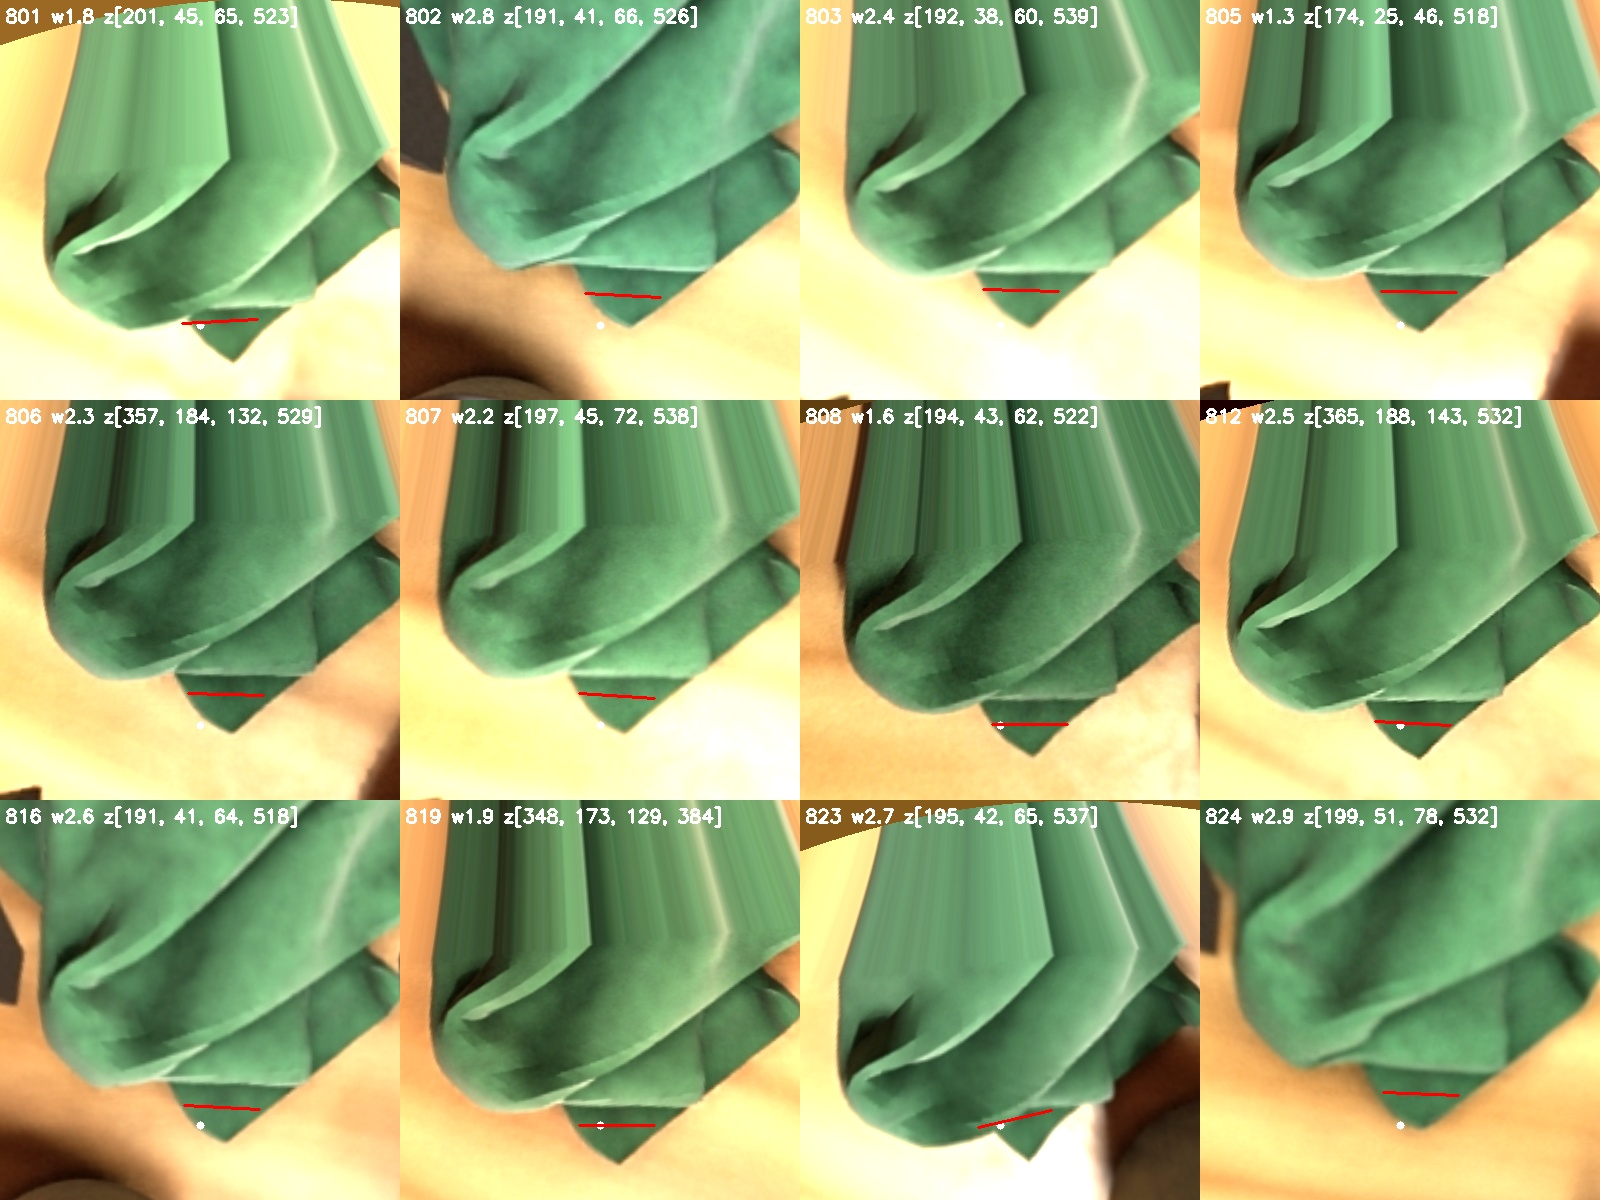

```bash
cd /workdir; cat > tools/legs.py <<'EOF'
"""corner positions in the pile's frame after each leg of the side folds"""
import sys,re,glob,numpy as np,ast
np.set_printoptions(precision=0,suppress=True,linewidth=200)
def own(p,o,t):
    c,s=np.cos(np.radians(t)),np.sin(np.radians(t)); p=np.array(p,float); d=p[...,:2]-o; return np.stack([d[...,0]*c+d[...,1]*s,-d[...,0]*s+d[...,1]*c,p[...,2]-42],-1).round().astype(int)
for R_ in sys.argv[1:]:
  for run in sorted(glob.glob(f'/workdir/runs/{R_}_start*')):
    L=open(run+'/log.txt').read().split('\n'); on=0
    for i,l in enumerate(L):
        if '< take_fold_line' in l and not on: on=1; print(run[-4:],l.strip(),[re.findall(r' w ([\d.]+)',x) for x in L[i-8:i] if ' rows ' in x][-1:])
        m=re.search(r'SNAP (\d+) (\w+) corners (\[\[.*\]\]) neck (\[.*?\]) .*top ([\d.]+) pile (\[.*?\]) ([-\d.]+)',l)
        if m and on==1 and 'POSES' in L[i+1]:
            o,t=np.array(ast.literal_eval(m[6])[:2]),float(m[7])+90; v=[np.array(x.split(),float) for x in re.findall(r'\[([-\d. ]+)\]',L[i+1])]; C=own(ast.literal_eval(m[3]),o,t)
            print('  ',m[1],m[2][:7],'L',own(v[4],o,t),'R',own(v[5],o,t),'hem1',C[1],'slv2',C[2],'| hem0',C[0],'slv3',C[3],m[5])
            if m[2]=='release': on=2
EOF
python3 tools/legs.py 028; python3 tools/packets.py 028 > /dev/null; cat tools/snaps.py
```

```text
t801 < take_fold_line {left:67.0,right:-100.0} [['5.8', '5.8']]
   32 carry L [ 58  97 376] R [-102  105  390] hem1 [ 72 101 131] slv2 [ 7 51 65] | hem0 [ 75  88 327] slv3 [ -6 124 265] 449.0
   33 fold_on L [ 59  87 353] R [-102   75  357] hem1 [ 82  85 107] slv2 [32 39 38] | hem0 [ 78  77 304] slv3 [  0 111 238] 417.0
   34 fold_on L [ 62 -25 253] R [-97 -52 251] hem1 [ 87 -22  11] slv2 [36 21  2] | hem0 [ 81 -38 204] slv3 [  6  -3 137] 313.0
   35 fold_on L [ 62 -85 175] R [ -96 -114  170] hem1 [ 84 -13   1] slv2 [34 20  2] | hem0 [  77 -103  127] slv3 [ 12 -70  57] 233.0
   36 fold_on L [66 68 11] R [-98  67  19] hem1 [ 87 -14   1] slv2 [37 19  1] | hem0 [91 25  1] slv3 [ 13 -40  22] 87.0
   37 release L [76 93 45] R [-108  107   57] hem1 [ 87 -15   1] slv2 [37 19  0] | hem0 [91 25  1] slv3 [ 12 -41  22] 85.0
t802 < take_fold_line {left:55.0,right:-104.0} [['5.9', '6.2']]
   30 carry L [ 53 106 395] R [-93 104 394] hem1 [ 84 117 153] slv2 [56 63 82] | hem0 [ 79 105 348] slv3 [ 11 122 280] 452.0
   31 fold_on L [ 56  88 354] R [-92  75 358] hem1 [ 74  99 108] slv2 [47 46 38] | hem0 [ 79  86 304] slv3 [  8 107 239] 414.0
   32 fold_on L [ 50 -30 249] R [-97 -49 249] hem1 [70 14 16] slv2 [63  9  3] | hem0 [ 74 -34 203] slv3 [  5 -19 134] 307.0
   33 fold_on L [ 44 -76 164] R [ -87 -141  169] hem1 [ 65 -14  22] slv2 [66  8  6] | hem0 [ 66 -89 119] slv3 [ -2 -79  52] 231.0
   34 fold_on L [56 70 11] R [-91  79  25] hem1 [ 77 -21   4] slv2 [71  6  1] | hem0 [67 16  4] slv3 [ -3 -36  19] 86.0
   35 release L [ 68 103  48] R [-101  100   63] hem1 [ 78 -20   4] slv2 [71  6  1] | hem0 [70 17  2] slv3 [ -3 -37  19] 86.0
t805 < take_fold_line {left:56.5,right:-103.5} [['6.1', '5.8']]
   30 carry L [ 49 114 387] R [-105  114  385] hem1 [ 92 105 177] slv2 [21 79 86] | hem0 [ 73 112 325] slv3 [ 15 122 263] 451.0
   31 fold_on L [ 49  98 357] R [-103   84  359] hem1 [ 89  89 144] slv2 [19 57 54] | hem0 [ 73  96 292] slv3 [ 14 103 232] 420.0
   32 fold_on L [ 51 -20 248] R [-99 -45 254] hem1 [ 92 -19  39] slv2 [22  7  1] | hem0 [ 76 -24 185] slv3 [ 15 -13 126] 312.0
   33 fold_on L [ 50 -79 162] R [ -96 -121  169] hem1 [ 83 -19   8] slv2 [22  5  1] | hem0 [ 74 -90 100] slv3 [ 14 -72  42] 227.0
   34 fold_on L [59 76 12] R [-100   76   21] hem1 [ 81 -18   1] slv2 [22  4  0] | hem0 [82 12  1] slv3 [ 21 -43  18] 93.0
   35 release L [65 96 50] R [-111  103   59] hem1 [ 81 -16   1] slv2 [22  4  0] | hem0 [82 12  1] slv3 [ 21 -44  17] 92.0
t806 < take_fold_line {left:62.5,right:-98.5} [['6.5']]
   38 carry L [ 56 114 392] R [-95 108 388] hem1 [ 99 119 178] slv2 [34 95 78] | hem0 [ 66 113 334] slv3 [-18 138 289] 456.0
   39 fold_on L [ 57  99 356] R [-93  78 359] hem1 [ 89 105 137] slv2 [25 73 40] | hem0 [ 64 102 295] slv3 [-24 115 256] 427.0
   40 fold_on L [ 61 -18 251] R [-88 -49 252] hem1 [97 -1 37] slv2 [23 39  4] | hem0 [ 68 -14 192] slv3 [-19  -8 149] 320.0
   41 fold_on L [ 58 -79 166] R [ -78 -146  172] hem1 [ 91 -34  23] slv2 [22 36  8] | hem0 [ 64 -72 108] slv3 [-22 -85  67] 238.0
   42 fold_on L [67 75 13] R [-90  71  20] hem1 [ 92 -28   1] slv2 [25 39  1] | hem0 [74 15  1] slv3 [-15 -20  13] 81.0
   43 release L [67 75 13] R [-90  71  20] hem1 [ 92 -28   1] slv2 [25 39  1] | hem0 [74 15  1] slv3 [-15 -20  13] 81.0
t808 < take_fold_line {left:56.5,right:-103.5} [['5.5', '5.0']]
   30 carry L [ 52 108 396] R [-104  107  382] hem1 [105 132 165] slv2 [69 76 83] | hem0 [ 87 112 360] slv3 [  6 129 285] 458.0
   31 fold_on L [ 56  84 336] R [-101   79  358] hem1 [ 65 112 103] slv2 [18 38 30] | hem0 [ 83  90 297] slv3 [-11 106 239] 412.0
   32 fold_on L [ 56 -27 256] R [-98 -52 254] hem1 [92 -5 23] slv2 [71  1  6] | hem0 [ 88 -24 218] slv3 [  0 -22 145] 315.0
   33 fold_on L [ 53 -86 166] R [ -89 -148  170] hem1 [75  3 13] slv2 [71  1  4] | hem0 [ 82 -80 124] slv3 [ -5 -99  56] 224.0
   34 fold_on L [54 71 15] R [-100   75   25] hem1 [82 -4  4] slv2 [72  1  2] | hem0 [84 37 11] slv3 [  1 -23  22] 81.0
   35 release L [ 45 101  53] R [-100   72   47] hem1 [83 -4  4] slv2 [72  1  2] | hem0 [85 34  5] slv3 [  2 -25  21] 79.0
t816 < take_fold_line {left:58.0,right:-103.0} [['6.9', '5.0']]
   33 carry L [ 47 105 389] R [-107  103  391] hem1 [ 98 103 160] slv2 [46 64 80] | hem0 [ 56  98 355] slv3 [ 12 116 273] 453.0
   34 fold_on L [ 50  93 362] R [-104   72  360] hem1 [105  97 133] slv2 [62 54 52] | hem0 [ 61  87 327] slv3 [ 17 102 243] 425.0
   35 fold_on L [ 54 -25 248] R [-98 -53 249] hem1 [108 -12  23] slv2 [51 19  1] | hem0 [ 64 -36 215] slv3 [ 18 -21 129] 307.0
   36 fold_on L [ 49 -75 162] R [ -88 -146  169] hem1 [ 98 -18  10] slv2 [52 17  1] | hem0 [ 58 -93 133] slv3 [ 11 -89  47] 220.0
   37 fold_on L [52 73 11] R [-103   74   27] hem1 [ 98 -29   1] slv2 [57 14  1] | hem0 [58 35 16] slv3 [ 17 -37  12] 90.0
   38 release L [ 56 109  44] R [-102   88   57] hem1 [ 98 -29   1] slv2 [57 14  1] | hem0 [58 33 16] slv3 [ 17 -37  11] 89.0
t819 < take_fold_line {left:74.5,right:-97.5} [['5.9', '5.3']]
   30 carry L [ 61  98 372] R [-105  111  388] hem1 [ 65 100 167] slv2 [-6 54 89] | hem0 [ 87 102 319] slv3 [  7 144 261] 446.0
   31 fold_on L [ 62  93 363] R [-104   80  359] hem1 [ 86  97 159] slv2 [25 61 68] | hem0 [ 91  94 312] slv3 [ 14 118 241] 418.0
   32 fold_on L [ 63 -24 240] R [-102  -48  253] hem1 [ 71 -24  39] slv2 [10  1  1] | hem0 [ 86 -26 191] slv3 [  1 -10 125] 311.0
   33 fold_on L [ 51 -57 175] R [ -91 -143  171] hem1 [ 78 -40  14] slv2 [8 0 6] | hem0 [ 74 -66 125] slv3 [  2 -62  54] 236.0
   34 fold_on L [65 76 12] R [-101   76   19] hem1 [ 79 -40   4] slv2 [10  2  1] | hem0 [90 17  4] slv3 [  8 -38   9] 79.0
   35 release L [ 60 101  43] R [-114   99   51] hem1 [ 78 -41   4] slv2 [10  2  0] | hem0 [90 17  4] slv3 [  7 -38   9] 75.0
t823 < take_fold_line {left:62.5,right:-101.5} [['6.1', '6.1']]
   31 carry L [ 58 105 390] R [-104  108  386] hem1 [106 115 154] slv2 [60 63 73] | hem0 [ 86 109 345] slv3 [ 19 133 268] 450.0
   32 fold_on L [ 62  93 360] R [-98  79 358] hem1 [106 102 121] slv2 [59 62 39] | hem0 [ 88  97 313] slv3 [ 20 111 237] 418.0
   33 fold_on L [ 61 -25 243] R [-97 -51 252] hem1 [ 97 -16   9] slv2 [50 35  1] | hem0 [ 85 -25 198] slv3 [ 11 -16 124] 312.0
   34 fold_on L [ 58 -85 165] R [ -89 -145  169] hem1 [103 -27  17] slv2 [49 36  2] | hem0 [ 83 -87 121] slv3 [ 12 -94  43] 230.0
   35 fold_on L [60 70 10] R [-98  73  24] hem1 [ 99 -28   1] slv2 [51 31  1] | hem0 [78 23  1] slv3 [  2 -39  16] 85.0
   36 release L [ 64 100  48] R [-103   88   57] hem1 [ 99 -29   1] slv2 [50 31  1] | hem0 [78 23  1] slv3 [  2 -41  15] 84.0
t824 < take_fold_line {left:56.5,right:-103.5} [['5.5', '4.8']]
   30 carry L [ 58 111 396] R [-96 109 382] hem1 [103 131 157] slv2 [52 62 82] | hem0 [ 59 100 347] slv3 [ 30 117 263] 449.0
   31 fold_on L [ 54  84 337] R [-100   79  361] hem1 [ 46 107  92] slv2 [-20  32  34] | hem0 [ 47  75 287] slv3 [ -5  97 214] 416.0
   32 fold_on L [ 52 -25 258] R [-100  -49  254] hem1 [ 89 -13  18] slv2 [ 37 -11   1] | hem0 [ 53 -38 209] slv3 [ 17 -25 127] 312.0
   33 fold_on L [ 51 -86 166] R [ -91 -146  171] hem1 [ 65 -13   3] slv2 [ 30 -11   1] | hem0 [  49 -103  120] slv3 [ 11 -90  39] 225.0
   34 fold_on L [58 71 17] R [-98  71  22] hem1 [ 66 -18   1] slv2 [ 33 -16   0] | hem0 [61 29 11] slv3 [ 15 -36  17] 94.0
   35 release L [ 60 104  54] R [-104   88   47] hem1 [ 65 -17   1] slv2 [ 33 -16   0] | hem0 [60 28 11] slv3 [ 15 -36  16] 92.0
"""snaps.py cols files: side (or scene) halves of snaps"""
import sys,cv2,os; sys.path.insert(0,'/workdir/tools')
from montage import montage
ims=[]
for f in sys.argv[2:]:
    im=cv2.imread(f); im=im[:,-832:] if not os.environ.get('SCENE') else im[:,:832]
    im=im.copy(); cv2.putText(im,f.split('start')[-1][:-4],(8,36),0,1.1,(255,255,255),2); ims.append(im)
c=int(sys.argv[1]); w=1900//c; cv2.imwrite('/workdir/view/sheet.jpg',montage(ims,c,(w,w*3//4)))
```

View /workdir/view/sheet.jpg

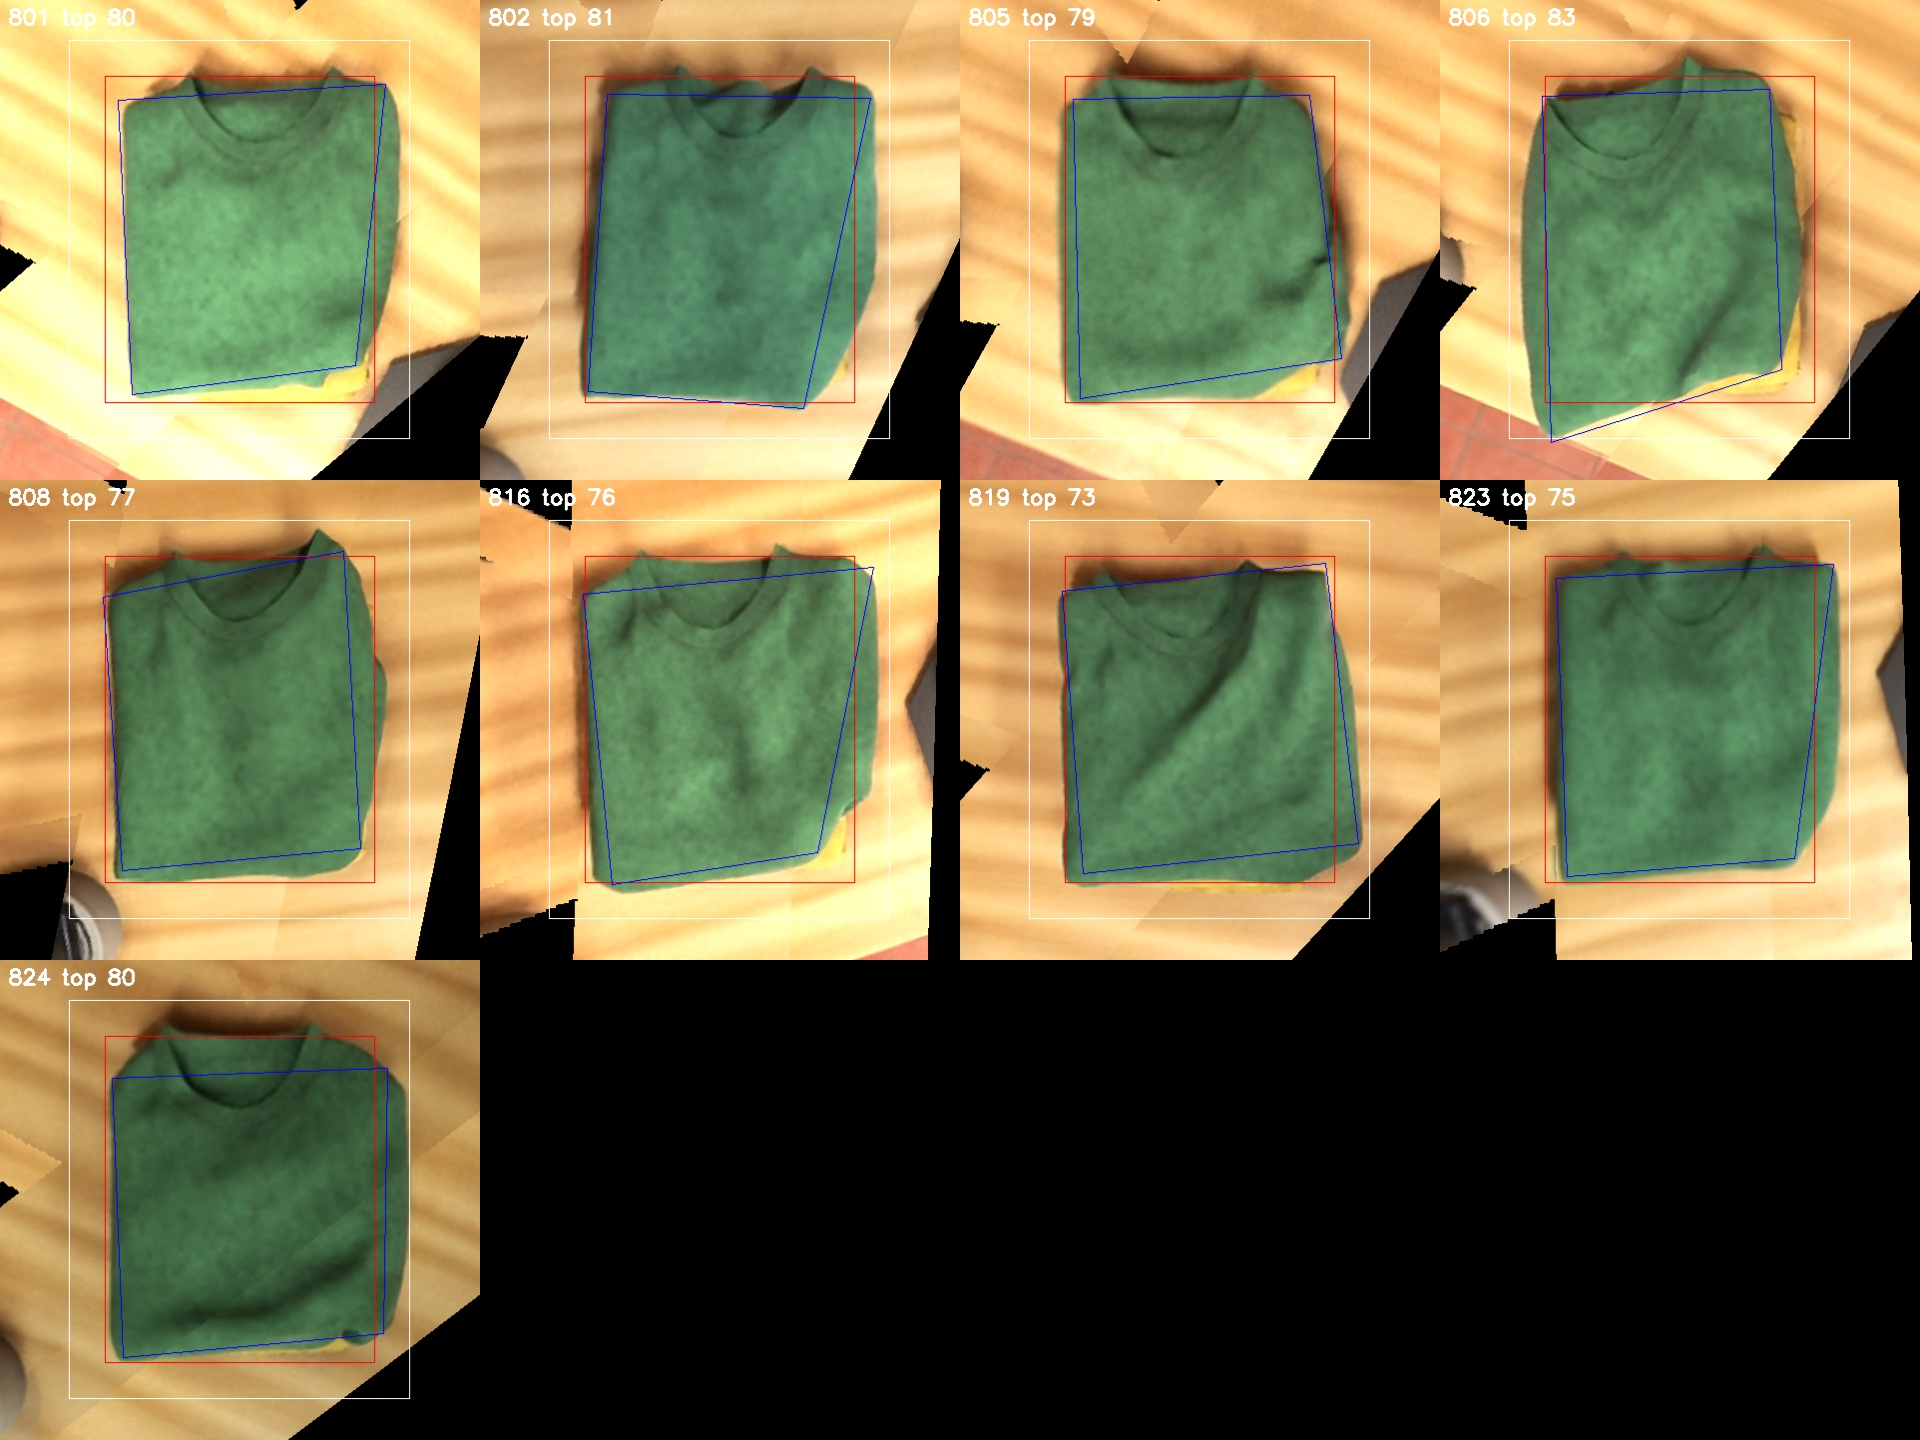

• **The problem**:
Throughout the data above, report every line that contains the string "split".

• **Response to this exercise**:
    L=open(run+'/log.txt').read().split('\n'); on=0
            o,t=np.array(ast.literal_eval(m[6])[:2]),float(m[7])+90; v=[np.array(x.split(),float) for x in re.findall(r'\[([-\d. ]+)\]',L[i+1])]; C=own(ast.literal_eval(m[3]),o,t)
    im=im.copy(); cv2.putText(im,f.split('start')[-1][:-4],(8,36),0,1.1,(255,255,255),2); ims.append(im)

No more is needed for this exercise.